His first kiss, and it felt so right that part of me hated the fact it hadn't been mine too. It would've made it even more special. But in all fairness, no one else I'd kissed had ever made me feel what he did. Nothing even came close.
It wasn't just the kiss. It was the weight of knowing I had to keep it a secret. That added some reckless excitement — but underneath that was guilt. Thick and suffocating.
I was betraying my coven.
My mom's never been one to stay loyal to them; hell, sometimes I'm convinced she hated ever being part of it. Maybe that's why she dragged us all the way back here in the first place. But my dad... my dad was different. He was devoted. Proud of the bloodline, the rules, the duty. And he raised me to be the same.
Which meant every time I crossed that line with Isaac, every stolen moment, every lie — it wasn't just a betrayal of my mother's coven. It was a betrayal of my dad too. And even if I hated to admit it, it hurt.

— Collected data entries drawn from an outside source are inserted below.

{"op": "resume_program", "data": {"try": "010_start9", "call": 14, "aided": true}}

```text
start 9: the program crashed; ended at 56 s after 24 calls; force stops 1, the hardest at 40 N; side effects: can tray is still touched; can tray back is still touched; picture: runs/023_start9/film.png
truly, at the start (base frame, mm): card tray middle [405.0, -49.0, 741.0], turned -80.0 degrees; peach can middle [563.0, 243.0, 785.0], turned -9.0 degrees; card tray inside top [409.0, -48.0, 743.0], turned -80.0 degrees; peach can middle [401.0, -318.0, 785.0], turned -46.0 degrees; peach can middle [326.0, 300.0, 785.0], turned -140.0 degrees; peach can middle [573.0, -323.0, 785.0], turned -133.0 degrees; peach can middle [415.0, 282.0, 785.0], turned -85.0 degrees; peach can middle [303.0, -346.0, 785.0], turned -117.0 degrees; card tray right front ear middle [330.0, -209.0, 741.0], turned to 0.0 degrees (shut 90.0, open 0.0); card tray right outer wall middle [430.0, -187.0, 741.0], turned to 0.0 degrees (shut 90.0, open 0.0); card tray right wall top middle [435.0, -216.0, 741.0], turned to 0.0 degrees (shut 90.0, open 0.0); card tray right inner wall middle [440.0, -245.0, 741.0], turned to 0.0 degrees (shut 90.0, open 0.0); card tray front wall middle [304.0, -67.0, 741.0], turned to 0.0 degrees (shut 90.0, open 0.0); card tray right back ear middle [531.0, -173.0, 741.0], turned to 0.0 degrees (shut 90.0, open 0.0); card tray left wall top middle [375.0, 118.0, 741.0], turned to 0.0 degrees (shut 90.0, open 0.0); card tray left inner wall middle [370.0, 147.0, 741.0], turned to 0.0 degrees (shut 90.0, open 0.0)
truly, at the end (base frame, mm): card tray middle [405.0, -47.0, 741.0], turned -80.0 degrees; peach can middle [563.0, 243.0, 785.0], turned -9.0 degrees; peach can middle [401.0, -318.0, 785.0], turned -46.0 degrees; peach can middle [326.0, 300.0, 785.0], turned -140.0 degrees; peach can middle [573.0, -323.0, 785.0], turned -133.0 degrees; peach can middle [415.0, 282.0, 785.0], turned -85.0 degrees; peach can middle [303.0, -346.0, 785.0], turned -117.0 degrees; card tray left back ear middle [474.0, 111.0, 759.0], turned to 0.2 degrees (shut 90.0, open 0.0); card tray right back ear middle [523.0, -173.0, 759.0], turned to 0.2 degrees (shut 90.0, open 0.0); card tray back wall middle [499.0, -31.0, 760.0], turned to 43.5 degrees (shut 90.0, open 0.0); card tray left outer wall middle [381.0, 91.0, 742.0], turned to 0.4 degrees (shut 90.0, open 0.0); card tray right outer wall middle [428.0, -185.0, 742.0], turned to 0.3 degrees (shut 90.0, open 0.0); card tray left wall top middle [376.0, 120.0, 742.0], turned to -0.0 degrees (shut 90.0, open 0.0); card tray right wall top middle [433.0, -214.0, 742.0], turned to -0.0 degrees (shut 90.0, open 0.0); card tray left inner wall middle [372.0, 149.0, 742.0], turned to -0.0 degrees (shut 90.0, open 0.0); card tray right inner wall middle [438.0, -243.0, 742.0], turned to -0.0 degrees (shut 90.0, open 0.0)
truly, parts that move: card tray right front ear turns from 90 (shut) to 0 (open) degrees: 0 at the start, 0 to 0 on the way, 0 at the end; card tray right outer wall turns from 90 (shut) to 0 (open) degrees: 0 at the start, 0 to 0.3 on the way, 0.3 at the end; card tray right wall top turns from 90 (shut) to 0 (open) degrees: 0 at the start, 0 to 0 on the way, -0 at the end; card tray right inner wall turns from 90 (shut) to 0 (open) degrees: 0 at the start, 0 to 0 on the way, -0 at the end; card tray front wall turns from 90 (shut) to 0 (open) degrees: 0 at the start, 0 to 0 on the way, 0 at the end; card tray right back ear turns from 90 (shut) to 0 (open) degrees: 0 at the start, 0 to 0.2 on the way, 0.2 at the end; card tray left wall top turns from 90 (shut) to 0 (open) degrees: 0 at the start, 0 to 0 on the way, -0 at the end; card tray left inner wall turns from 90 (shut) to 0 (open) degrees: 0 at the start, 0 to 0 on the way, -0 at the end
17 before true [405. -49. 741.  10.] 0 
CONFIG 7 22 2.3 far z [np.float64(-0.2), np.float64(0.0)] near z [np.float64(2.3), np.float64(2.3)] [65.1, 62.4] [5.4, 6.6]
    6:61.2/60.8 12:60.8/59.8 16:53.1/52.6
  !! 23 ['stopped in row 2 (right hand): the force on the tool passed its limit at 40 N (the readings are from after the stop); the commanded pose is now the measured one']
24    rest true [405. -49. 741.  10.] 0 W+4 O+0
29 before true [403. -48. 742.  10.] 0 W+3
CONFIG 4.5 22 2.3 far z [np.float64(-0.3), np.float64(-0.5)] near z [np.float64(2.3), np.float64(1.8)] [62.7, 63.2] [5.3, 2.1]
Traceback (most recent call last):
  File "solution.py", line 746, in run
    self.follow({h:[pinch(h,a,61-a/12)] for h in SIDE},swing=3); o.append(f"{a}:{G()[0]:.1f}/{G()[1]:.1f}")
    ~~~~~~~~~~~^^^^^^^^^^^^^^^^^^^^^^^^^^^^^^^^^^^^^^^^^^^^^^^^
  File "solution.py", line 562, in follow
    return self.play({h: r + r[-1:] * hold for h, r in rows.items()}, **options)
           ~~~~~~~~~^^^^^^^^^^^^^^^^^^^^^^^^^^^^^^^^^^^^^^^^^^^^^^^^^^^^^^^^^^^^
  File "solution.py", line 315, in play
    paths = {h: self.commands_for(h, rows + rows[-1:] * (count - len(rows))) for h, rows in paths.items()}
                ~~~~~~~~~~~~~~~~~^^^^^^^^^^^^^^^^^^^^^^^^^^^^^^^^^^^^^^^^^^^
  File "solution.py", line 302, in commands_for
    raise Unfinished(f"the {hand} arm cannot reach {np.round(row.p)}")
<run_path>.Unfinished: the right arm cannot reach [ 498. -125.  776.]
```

I could tell my mom was avoiding me. She could feel the magic coming off me — way too much, too reckless, too dangerous. I heard her moving around the house, but she didn't say a word to me. Part of me liked it. It felt... freeing. But the guilt stayed. I knew what my dad would've said.
I was in the wrong.
Even if I wanted to pretend otherwise.
I just wanted to fix everything. I was tired of being angry at my mom. Tired of hating this whole supernatural mess. I didn't want this life forever. The dangerous, bloody world we were all caught in — those were fixable problems. I could walk away from all of it one day.
The only problem was Isaac.
I didn't want to let him go. I wasn't sure I even could.
I was in too deep. He made me feel things no one else ever had, and maybe no one else ever would. But there was no way anyone would accept us. If it ever got out, they'd kill him. I'd be shunned. Everything I cared about would fall apart.
And yet... I wasn't ready to give him up.
I spent half the night spiraling over that, tossing and turning until sleep finally caught me.
Then Allison woke me up. She needed me to check on Lydia, said she had something to do with Scott and Stiles — something she also wanted me to go see.